Add Hewlett Packard Enterprise Co. (HPE) to the growing list of companies attempting to exploit fissures in the Broadcom-VMware merger to win over their customers grappling with changes in product, pricing and licensing. On Tuesday, HPE made a kernel-based virtual machine push as part of an ambitious AI play on Tuesday.
“We plan to catapult the enterprise of today to new heights,” Hewlett Packard Enterprise Co. Antonio Neri said in the first keynote speech delivered at the futuristic Sphere in Las Vegas.
According to HPE, more than 70% of enterprises are pivoting to hybrid-cloud technology to accelerate internal innovation while enhancing operational efficiency and agility. Its argument is that hybrid cloud lets customers modernize their legacy IT environments while accelerating the adoption of AI and cloud-native technologies.
Daniel Newman, CEO of The Futurum Group, said the move underscores the need of companies to have the ability to scale AI on-premises. “HPE has spent more than half a decade very intentionally developing a platform that is hybrid by design, considering the most important factors for customers moving to the cloud with the reality that many workloads benefit from being on premises,” Newman said.
HPE’s batch of product news at its Discover conference, including its Private AI Partnership with NVIDIA Corp., reflects HPE’s long-held strategy. “I see it as an important move, as HPE stands to be a facilitator of real, immediate and measurable value for companies seeking to move from AI hype to AI results,” he added.
HPE Stresses the Importance of Virtualization
This week, HPE executives stressed that virtualization is an important piece of a broader strategy to deliver an integrated hybrid cloud solution to customers.

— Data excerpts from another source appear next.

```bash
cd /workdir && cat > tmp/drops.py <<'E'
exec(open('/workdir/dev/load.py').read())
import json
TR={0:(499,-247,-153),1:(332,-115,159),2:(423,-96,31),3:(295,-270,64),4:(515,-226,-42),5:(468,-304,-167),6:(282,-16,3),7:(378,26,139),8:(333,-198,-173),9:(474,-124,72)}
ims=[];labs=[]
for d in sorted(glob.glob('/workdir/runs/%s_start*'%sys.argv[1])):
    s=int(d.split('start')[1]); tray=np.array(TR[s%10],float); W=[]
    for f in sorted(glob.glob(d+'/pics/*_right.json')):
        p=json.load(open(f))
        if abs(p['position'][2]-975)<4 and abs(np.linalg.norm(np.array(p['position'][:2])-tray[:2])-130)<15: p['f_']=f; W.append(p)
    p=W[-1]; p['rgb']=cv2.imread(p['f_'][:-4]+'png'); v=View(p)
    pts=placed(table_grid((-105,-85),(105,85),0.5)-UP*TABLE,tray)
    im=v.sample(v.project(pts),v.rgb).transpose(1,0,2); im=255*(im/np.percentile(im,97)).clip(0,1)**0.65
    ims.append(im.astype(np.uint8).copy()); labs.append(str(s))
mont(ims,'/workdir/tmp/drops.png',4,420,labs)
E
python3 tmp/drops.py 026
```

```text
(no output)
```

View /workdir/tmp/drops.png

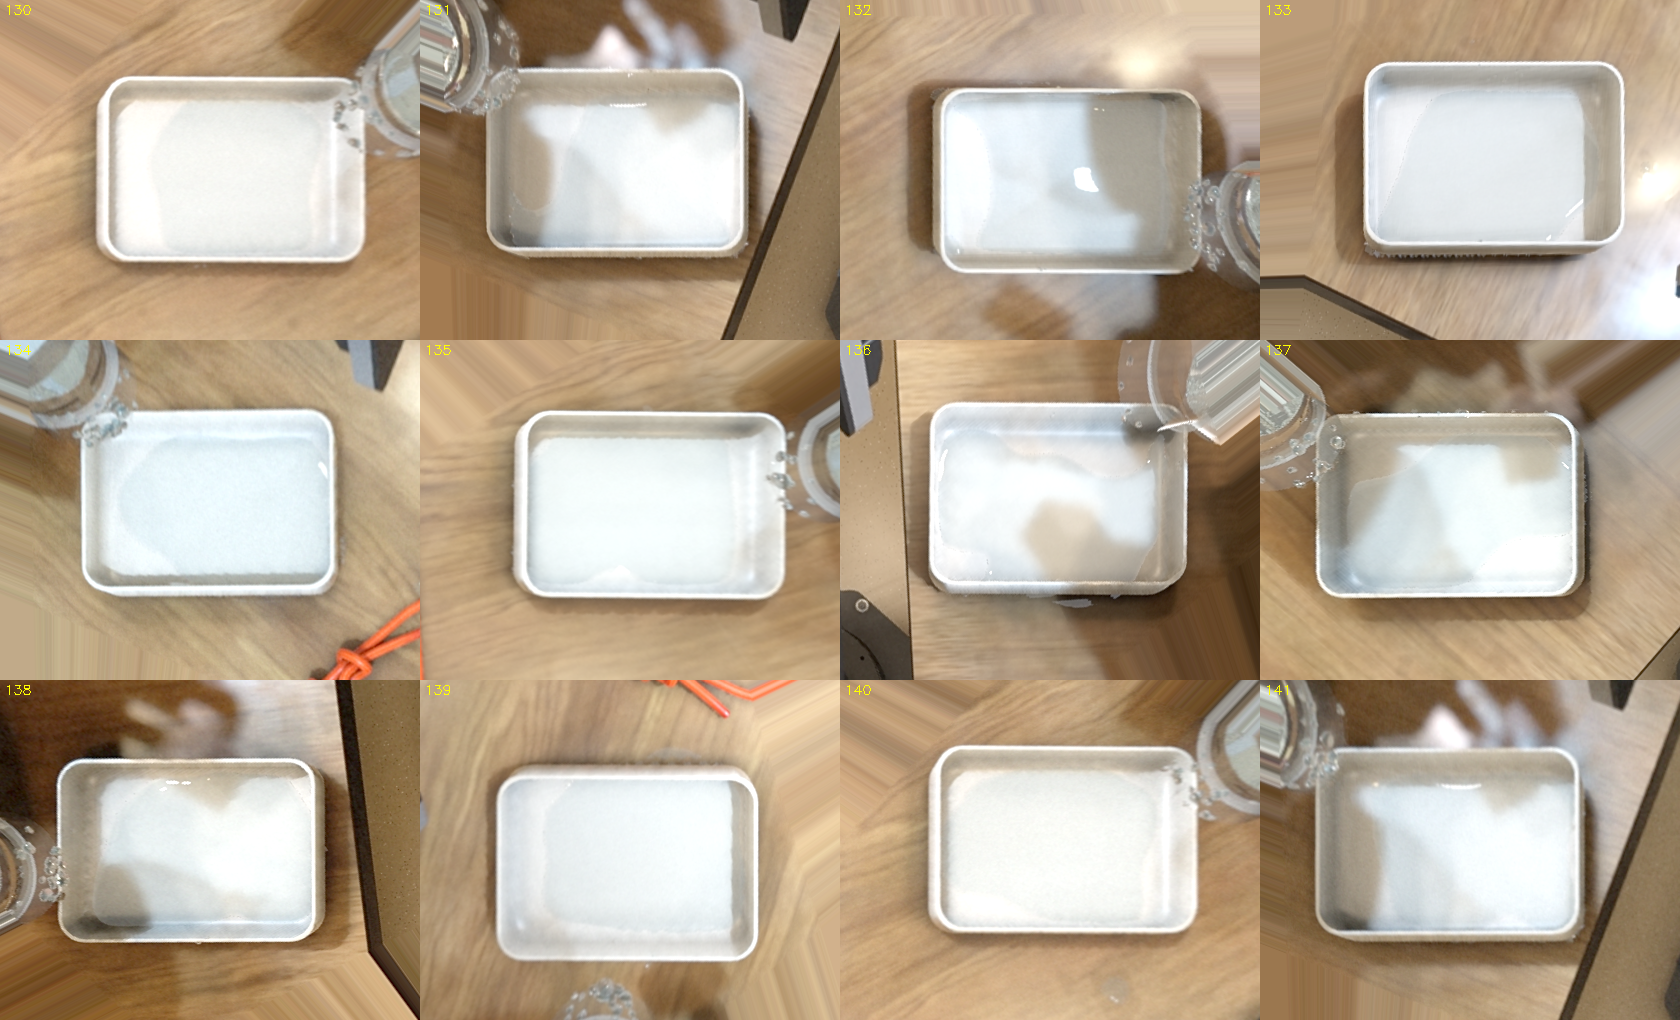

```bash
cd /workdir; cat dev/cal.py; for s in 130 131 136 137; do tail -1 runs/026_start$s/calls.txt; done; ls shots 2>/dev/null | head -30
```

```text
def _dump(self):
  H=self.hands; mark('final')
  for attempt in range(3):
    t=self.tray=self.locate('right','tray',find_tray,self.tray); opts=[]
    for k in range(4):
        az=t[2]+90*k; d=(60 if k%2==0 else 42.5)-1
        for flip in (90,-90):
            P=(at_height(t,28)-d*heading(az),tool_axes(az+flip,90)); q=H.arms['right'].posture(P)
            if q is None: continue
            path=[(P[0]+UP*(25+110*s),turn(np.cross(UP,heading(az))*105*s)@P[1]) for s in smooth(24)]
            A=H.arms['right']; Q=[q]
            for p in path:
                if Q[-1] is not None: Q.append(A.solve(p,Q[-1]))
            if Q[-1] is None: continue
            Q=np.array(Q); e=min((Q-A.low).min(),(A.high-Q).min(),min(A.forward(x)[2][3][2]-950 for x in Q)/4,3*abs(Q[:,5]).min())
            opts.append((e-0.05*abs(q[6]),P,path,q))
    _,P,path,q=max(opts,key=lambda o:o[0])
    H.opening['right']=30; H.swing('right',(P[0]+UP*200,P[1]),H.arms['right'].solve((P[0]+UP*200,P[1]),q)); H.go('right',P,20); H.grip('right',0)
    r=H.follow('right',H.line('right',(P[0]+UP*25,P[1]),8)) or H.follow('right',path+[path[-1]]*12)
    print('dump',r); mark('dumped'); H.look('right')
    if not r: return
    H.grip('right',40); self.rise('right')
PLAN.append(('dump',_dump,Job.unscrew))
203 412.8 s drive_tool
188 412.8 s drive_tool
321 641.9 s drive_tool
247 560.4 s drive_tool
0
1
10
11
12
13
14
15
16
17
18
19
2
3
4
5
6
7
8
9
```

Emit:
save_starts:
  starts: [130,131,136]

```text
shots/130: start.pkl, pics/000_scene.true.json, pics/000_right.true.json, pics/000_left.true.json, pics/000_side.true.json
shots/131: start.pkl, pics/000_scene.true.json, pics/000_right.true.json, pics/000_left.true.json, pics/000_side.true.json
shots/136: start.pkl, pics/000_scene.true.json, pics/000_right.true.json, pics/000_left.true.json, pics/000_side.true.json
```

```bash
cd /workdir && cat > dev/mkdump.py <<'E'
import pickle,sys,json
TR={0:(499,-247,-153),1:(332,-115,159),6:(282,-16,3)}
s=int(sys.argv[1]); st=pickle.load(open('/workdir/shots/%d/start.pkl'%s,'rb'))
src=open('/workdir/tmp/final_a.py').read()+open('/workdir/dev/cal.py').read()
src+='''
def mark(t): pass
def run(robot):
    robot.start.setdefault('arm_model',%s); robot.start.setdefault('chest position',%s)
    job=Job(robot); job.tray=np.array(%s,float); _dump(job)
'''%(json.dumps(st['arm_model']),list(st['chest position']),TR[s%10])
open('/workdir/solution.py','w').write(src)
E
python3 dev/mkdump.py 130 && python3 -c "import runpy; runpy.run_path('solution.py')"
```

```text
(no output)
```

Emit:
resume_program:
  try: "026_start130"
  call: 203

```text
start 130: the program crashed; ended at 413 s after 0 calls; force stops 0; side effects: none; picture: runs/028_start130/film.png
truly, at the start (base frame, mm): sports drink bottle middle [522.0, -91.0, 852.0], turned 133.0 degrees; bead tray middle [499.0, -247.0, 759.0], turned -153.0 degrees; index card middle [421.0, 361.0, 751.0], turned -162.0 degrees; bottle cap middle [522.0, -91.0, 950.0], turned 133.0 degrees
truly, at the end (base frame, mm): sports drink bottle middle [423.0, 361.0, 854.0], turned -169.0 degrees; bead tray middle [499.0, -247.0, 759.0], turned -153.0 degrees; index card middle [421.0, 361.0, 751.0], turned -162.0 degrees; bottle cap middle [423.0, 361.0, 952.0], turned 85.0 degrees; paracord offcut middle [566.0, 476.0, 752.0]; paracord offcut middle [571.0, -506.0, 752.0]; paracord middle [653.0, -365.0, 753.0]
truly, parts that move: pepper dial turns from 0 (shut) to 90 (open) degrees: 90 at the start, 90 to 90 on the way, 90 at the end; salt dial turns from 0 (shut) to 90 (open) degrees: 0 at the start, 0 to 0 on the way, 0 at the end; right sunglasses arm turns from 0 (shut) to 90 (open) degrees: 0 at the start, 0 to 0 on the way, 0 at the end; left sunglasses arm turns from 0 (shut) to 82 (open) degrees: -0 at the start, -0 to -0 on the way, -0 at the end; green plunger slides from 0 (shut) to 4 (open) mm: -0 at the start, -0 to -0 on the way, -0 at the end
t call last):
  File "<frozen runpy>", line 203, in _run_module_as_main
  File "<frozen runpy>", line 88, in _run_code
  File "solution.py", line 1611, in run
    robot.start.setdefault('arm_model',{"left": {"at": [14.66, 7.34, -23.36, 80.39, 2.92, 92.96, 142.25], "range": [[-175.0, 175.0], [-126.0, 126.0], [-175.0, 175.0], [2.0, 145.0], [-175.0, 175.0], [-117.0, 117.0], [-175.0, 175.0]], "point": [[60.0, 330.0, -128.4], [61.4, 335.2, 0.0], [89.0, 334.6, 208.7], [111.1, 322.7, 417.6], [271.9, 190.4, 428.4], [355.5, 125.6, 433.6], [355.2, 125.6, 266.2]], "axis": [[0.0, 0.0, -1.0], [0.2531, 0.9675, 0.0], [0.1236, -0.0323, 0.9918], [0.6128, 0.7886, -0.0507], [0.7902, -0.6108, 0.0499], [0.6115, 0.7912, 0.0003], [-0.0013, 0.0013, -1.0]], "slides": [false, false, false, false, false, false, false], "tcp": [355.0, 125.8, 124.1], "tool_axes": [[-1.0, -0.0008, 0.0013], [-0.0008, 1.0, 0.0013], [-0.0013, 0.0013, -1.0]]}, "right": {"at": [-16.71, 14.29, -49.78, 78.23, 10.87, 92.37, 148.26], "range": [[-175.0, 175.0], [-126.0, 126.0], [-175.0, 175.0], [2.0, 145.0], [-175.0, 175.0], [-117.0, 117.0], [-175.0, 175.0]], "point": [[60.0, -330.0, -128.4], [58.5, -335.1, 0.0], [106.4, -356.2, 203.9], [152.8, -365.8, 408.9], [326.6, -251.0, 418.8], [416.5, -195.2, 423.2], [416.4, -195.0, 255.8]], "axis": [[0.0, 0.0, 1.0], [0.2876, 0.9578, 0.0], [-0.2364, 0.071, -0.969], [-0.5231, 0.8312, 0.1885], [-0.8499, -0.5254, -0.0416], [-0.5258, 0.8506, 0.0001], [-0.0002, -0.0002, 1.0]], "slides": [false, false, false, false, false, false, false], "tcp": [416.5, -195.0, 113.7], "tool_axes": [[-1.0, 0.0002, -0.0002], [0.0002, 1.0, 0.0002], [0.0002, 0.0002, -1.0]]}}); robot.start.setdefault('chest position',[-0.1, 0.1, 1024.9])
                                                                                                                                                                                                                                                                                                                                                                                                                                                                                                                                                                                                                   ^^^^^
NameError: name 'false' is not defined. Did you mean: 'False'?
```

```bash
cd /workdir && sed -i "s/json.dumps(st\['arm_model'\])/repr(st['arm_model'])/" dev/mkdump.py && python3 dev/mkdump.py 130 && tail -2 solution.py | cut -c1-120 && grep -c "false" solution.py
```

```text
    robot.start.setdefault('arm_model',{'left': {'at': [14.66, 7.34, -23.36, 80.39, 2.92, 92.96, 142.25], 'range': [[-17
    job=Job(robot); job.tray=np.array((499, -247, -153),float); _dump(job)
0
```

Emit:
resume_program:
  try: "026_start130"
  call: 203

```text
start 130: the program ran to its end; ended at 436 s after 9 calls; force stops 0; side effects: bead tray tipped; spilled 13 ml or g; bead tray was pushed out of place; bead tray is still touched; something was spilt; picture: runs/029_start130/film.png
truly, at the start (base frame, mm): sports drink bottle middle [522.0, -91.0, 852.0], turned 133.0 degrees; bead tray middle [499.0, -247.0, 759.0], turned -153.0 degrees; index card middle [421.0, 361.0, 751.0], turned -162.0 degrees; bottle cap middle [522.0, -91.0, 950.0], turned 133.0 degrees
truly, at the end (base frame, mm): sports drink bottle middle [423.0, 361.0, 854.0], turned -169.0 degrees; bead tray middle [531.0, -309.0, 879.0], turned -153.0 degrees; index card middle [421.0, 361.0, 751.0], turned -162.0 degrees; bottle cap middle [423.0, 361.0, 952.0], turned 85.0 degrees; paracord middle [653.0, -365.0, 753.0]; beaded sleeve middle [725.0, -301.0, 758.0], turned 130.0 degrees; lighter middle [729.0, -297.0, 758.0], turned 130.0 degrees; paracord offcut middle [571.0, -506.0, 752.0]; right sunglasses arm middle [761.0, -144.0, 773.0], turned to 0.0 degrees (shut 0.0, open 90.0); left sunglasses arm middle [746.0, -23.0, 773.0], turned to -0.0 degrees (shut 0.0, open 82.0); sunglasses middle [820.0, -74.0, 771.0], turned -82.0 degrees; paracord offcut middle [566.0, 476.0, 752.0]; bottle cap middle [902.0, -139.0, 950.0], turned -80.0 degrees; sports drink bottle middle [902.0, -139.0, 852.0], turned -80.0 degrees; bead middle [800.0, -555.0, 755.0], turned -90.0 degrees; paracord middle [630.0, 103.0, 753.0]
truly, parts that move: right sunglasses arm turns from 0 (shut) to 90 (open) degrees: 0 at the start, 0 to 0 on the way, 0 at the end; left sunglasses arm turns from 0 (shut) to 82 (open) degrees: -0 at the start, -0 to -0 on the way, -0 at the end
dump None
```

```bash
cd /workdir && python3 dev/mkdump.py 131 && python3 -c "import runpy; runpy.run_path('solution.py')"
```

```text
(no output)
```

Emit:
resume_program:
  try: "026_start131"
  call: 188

“With the introduction of virtualization, we now offer the full complement of runtime capabilities spanning from virtualization containers and bare metal as well as third party support,” Hang Tan, chief operating officer of HPE’s Hybrid Cloud business unit, said in a briefing Monday. “We also, in fact, now with this introduction, are the first and only vendor that provides a full suite of hybrid cloud capabilities across the entire hybrid cloud stack.”
Companies recognize the need to take a so-called “hybrid by design” approach to deliver a unified, platform-based cloud operating model, according to HPE.
HPE is dangling GreenLake, its open-standards and multi-cloud solution, as the technological catalyst that serves 34,000 customers representing $15 billion in lifetime total contract value.
HPE said it is expanding its “hybrid cloud offerings with HPE virtualization capability for HPE Private Cloud. The combination of our full-stack hybrid cloud capabilities and our open, hybrid cloud ecosystem makes HPE GreenLake cloud the future-proof hybrid cloud destination for enterprises.”
“HPE understands that IT modernization needs to go beyond virtualization,” the company said. “HPE Private Cloud enables both virtualized workloads as well as cloud-native and AI workloads, with support for virtual machines, containers and bare metal.”
The new KVM hypervisor virtualization capability, which does not intend to use the per-core pricing model VMware adopted after its acquisition by Broadcom, will be available in beta this summer and released as part of HPE Private Cloud Business Edition in the second half of 2024.
“There are many companies trying to steal VMware’s virtualization lunch money: The cloud players with their public cloud offerings, Nutanix, Red Hat, and now HPE,” says Patrick Moorhead, CEO and chief analyst at Moor Insights & Strategy. He added that HPE works with VMWare collaboratively.